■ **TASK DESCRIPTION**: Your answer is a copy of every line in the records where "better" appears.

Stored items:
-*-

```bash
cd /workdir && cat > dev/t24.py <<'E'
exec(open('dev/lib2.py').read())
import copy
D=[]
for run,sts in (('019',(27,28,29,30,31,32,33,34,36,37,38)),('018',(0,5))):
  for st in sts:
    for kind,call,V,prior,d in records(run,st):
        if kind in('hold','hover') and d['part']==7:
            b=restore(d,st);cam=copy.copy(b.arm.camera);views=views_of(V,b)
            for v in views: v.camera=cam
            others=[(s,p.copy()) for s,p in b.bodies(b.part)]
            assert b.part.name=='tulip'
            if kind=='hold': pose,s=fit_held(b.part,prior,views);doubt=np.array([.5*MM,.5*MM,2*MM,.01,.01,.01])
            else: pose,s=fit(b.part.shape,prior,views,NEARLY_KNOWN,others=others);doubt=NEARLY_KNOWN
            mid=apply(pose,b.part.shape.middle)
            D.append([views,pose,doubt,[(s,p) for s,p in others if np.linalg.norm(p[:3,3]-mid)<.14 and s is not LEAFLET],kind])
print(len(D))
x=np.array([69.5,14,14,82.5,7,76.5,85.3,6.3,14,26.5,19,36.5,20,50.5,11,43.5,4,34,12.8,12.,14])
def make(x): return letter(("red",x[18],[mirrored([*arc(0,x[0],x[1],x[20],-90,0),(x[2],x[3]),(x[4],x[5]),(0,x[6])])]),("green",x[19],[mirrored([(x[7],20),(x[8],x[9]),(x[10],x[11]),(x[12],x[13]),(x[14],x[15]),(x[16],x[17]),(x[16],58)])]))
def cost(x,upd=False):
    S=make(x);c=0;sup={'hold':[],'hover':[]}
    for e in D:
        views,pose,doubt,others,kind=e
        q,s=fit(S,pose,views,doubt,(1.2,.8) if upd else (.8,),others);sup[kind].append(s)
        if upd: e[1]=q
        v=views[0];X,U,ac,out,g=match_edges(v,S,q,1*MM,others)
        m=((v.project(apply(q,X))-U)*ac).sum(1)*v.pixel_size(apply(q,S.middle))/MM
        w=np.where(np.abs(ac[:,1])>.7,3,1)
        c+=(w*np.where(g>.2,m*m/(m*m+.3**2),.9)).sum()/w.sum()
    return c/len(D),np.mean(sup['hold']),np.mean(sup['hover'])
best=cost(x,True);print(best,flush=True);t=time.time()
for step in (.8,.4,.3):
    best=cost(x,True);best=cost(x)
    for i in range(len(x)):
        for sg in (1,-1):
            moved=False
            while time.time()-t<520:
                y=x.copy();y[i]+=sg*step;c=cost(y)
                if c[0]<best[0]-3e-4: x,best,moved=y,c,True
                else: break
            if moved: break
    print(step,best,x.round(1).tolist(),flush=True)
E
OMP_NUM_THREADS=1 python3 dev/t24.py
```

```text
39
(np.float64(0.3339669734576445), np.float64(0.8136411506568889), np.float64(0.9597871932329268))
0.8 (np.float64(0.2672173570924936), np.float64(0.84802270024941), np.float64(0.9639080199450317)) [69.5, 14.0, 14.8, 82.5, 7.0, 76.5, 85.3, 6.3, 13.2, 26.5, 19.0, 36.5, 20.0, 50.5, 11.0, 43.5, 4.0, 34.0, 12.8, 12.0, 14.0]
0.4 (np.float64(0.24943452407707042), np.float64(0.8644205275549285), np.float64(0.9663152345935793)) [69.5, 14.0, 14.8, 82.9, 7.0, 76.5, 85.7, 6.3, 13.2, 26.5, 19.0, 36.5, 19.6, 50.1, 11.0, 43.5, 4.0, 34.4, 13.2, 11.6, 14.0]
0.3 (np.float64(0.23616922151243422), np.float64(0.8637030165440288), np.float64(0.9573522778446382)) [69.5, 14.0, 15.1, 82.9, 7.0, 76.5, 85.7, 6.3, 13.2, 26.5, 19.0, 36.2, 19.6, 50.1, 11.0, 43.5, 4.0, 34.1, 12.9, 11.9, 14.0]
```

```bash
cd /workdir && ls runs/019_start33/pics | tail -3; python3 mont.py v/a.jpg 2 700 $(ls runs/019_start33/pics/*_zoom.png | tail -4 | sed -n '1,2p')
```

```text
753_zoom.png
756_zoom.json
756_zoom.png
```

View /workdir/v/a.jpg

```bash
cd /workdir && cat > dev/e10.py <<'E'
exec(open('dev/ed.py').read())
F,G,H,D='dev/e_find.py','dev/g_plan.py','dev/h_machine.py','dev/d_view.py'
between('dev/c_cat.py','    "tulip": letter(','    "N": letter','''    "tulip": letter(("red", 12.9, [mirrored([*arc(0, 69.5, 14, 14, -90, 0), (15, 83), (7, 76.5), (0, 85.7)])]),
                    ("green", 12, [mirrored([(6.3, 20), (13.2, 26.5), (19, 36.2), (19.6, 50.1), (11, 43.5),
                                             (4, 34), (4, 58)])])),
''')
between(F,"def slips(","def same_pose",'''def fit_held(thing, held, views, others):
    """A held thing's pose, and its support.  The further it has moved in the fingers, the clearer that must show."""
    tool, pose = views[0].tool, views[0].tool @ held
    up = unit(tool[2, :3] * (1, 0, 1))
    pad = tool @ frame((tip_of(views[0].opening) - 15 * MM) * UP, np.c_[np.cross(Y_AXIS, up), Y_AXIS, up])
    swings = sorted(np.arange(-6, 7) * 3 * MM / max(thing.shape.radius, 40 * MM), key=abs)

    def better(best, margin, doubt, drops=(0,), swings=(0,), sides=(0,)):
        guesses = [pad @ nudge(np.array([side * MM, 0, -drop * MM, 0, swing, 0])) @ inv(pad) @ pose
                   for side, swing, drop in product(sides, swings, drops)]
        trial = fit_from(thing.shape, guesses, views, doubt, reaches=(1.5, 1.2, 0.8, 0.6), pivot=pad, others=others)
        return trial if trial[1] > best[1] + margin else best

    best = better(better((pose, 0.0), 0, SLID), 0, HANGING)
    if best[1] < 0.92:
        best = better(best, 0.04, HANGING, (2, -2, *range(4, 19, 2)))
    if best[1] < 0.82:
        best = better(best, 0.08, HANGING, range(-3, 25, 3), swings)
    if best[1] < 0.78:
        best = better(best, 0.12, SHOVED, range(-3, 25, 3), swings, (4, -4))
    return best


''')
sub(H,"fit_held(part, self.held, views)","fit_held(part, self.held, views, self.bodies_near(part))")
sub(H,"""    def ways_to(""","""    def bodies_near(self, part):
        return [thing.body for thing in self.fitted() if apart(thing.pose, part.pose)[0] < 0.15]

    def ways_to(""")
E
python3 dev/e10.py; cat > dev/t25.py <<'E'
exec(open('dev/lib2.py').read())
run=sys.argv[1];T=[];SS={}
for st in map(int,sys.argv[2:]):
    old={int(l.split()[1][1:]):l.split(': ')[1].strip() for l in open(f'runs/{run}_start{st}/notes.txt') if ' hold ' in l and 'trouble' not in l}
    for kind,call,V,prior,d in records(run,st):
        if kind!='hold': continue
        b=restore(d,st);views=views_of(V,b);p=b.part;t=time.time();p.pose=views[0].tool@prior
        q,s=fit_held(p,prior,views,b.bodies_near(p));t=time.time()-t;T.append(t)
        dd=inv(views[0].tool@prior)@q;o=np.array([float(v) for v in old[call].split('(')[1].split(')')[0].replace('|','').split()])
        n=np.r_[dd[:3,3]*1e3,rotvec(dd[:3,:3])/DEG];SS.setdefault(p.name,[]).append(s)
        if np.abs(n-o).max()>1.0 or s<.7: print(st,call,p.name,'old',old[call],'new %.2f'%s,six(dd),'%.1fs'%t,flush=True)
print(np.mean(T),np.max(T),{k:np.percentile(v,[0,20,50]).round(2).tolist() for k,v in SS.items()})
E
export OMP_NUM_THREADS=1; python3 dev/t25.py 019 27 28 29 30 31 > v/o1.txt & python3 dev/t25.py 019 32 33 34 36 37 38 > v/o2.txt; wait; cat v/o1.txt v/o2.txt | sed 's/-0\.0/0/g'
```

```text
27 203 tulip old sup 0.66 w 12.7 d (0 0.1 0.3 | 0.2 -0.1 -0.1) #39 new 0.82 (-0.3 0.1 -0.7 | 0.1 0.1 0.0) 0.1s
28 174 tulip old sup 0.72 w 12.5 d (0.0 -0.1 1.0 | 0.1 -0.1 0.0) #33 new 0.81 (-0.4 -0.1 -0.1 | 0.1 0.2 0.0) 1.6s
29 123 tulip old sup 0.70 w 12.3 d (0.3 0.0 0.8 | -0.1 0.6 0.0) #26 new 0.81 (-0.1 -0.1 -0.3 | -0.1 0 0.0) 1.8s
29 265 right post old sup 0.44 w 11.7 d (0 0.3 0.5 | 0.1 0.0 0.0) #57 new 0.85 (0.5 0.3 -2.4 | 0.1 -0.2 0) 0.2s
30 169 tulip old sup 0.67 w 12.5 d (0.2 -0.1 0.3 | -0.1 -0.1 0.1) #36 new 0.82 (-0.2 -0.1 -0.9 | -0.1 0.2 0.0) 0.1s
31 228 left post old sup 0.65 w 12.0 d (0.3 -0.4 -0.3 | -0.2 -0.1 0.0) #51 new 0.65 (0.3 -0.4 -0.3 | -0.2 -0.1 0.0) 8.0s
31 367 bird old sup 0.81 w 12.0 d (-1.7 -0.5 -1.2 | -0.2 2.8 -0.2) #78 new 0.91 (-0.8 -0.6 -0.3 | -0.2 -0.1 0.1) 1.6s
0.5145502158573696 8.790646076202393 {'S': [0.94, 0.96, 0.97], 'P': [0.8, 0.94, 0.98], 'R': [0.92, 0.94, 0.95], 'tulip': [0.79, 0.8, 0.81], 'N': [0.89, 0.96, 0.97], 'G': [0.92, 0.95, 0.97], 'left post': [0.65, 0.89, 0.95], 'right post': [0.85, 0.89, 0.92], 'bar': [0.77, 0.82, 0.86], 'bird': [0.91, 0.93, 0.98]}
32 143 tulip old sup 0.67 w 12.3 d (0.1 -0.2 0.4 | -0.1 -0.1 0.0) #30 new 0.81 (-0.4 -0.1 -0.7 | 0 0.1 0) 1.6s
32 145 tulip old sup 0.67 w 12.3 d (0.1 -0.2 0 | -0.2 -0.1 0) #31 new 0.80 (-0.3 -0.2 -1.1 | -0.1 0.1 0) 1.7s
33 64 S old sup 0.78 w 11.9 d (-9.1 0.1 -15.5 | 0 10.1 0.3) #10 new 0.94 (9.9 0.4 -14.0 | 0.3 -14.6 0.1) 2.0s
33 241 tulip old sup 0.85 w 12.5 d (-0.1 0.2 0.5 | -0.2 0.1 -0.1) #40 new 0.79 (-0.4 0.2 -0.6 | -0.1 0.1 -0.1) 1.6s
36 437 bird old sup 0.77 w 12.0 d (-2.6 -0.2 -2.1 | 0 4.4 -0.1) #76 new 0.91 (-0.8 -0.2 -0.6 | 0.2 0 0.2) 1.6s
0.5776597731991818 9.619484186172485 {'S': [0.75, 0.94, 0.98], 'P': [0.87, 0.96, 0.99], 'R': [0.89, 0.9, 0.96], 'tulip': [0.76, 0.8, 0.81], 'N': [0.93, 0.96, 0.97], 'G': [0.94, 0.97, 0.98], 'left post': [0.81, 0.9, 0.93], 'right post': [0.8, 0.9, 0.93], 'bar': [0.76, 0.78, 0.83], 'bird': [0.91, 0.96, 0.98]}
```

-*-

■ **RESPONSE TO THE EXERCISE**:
    def better(best, margin, doubt, drops=(0,), swings=(0,), sides=(0,)):
    best = better(better((pose, 0.0), 0, SLID), 0, HANGING)
        best = better(best, 0.04, HANGING, (2, -2, *range(4, 19, 2)))
        best = better(best, 0.08, HANGING, range(-3, 25, 3), swings)
        best = better(best, 0.12, SHOVED, range(-3, 25, 3), swings, (4, -4))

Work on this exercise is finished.